An illustration of the MDP process with states, actions and transition probabilities and rewards is shown below

Our goal in the MDP process is to take actions starting from an initial state that maximizes our total reward. We do so by navigating these loops (or rather specifying a simulation with an agent that navigates these loops) so that we can learn the optimal policy i.e. the action we need to take in each state to maximize our rewards.

MDPs are an integral part of reinforcement learning (RL), and therefore play a role in the development of large language models (LLMs) where RL is used to improve the fine-tuning and reasoning capabilities of LLMs. They have also been applied to medical decision making and finance, among others.

MDP and HMMs come together in Partially Observable Markov Decision Process (POMDP) which is like an MDP with rewards and actions, except the states are hidden, and we only have observations emitted by the states, much like what we have seen in HMMs. A grid explaining the distinction is shown below ^[5]

A detailed list of applications for POMDP can be found in this survey by Anthony Cassandra.

Wrap-up¶

Markov models span over a 100 year timeline starting with A. A. Markov’s first paper in 1906 to settle a mathematical (and possibly theological) score with a rival, to its varied manifestations and wide use today across technology, medicine, finance and society. Markov’s application of his chained probabilities to the text of Eugene Onegin stands as a precursor to its subsequent use in speech and language modeling, most recently in the refinement of large language models (LLMs) using reinforcement learning.

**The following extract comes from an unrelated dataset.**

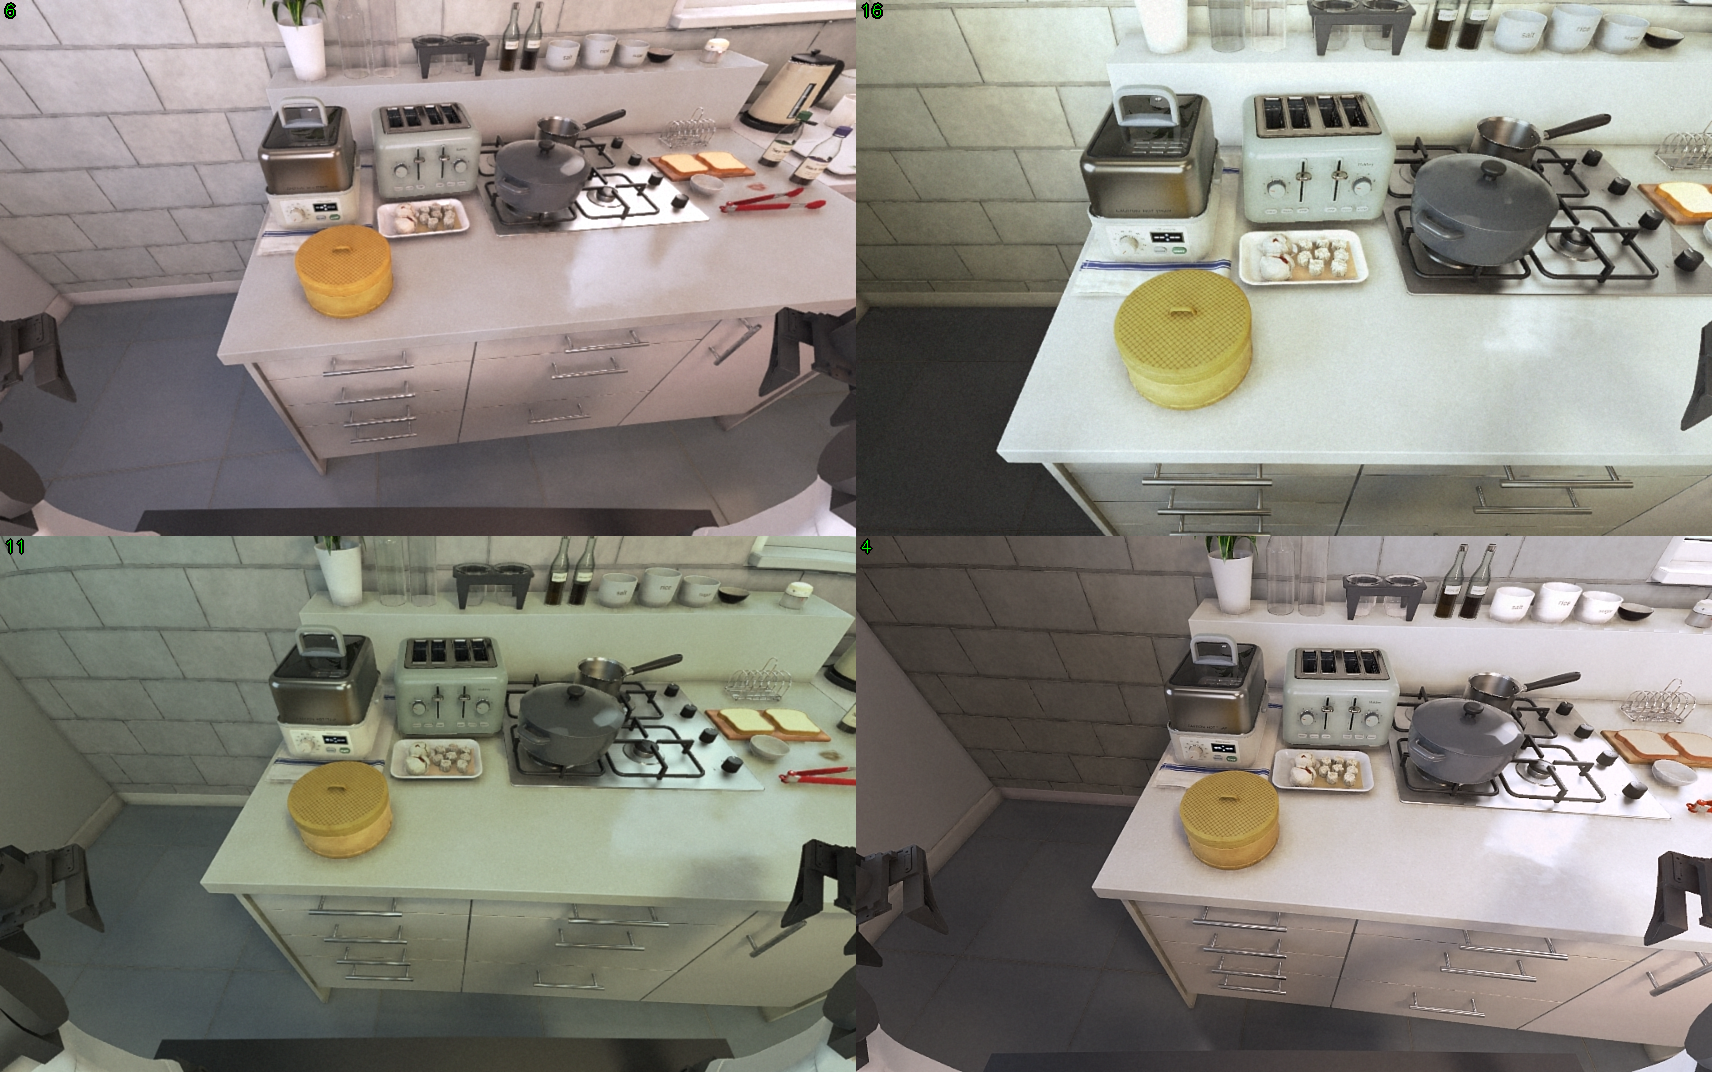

A quick note on references: I have linked to relevant papers and texts where I have mentioned them. There are a few that bear a particular mention. Brian Hayes article titled First Links in the Markov Chain in the March-April 2013 issue of American Scientist is an excellent introduction to Markov Chains and its history. The Life and Work of A.A. Markov by Basharin, Langville, and Naumov presents a detailed biography of A. A. Markov, as does Markov and the Birth of Chain Dependence Theory by E. Seneta, which further delves into the mathematical details of Markov’s 1906 paper. A description to Hidden Markov Models (HMM) would be incomplete without a reference to A tutorial on Hidden Markov Models and Selected Applications in Speech Recognition by L. Rabiner.